Endometriosi ovarica: come prevenire le recidive


Direttore del Centro di Ginecologia e Sessuologia Medica H. San Raffaele Resnati, Milano

Dolori mestruali. E un ovaio colpito da una malattia insidiosa. La cura? C'è: si chiama terapia contraccettiva.
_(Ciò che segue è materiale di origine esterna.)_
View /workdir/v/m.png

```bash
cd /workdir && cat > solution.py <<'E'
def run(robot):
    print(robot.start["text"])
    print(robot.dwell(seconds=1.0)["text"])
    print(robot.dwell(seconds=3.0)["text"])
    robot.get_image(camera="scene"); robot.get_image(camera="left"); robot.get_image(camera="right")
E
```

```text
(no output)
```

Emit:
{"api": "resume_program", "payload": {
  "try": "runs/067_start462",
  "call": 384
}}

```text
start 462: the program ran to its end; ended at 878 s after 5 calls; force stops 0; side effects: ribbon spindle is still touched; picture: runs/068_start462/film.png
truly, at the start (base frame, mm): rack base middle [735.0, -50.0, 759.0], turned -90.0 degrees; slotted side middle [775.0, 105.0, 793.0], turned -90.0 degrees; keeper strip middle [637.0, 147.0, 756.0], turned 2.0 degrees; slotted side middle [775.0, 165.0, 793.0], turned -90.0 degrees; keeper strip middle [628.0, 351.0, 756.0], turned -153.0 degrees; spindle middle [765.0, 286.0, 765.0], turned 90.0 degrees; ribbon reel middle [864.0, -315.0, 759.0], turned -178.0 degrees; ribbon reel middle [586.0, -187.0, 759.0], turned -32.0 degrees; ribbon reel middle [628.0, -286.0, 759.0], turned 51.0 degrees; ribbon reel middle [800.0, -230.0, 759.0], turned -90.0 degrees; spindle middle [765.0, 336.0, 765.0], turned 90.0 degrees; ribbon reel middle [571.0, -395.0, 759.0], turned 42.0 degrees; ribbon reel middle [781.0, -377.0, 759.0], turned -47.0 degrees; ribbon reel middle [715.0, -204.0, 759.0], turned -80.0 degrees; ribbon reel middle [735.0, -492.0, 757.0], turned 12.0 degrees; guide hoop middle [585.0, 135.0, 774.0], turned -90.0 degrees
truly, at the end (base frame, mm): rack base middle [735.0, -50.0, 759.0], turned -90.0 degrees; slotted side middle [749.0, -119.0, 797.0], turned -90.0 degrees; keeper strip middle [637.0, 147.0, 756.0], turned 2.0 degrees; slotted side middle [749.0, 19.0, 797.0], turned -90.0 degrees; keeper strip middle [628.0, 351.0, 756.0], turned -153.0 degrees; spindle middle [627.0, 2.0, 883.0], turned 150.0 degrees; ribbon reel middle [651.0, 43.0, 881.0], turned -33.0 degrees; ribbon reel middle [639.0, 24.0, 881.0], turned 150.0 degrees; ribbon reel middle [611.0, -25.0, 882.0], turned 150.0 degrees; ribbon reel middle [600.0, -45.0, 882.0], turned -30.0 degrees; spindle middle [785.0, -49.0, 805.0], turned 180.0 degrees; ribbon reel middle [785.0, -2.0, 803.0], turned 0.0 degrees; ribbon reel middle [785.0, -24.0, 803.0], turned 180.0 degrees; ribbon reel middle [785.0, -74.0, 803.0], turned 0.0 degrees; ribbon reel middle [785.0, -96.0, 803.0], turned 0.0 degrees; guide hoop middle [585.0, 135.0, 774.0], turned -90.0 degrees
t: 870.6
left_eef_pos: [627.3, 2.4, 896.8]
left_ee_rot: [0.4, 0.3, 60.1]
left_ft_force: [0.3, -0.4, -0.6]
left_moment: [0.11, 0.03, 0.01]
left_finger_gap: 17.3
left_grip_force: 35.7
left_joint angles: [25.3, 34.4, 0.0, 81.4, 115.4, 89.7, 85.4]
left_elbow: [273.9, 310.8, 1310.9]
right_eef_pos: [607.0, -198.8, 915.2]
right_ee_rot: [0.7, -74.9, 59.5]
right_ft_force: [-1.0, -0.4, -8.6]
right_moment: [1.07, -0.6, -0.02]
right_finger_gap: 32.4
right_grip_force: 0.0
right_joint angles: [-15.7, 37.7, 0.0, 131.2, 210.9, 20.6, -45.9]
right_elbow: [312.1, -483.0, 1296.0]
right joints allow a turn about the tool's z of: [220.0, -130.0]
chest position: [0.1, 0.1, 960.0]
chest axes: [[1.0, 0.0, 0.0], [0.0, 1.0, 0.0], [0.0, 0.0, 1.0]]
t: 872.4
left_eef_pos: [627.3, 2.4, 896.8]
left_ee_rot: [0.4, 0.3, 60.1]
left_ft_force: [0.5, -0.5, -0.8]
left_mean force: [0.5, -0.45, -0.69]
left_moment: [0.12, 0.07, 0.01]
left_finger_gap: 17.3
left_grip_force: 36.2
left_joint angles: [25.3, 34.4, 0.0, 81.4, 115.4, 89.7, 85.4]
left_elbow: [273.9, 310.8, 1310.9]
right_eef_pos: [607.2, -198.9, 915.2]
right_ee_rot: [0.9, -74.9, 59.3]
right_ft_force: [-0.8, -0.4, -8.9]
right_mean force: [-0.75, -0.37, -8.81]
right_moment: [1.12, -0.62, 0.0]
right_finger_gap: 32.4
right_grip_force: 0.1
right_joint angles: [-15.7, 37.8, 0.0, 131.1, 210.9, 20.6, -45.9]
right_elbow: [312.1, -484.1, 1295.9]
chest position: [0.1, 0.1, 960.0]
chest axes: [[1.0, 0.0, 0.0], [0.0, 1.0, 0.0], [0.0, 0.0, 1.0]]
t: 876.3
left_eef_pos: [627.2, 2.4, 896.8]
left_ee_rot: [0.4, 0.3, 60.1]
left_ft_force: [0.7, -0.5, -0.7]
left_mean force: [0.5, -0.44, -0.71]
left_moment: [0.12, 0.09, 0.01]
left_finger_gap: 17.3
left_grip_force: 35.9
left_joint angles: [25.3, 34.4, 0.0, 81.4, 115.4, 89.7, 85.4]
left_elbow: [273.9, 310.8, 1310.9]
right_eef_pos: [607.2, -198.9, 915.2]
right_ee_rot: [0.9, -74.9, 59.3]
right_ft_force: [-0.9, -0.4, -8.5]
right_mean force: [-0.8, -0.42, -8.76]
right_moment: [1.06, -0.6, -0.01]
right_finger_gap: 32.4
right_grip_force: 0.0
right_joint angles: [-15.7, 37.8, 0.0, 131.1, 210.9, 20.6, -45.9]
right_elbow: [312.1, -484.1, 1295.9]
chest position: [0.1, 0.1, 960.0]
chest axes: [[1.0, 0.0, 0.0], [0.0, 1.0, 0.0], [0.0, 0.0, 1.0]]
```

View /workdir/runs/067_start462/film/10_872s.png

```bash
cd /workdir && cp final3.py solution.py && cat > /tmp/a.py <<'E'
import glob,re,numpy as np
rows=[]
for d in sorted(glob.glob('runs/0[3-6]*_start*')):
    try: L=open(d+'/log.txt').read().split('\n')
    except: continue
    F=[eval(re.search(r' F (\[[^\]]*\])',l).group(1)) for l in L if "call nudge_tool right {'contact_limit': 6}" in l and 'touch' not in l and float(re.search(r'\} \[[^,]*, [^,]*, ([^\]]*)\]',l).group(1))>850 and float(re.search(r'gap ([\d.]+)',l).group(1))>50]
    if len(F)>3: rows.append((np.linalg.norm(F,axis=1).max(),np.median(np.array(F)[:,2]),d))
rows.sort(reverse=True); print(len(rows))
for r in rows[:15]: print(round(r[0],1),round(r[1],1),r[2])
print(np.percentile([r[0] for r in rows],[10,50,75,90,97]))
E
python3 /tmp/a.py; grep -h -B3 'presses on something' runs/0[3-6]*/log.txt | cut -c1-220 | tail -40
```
“Ho 22 anni e fin dal primo ciclo ho sempre sofferto di dolori mestruali molto intensi, che però sono stati curati solo con analgesici. Un mese fa ho avuto un dolore addominale tremendo. Mi hanno operata d’urgenza per una cisti ovarica che si era ”torta”. Purtroppo hanno dovuto asportarmi l’ovaio perché era grosso (10 cm!) e in più ammalato di endometriosi. Adesso mi hanno proposto la pillola finché non vorrò bambini, per evitare che si formi un’altra cisti endometriosica sull’ovaio che mi resta. E’ giusto? Mia mamma è contraria agli ormoni. Io però dopo questa brutta esperienza vorrei fare la scelta giusta. Ho guardato su Internet e mi sono spaventata: ho capito che ho un bel rischio di non avere bambini (e la cosa mi terrorizza) e anche di avere una menopausa precoce!!! Ma è vero? Lei pensa che la pillola potrebbe davvero aiutarmi?”.
Doriana F. (Pordenone)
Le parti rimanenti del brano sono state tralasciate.